En ese momento ya quería que Seth dejara de contarme historias, y afortunadamente eso hizo.

A la mañana siguiente, en el funeral, Seth se sentó a mi lado en el banco de la iglesia, y al otro lado se sentó Antwoine. El cura, un hombre distinguido de pelo canoso que parecía un predicador televisivo, se llamaba Joseph Ianucci.

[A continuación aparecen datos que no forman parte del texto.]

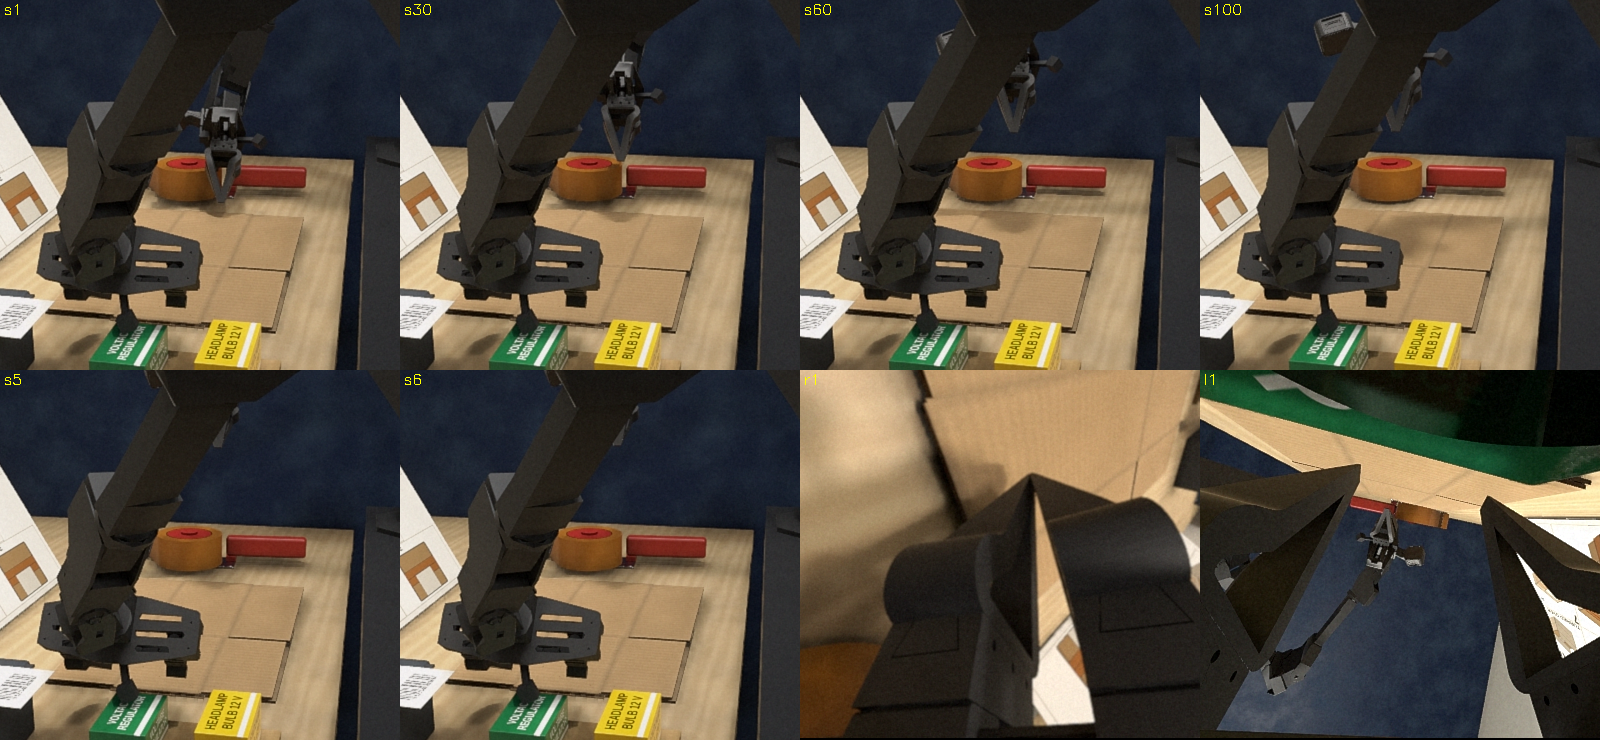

Antes de la misa me llevó aparte y me hizo algunas preguntas sobre mi padre: me preguntó sobre su «fe», sobre cómo era, a qué se dedicaba, si tenía pasatiempos, ese tipo de cosas. No supe qué contestarle.

Había alrededor de veinte personas en la iglesia, algunos de ellos parroquianos regulares que habían venido a la misa pero no conocían a mi padre. Los otros eran amigos míos, de la escuela o de la universidad, un par de vecinos, una señora mayor que vivía en el piso de al lado. Estaba presente uno de los «amigos» de mi padre, un tipo que había estado con él en Kiwanis años atrás, antes de que mi padre renunciara a su cargo en un ataque de furia por alguna cuestión menor. Ni siquiera se había enterado de que mi padre estaba enfermo. También estaban presentes un par de primos ya ancianos que vagamente reconocí.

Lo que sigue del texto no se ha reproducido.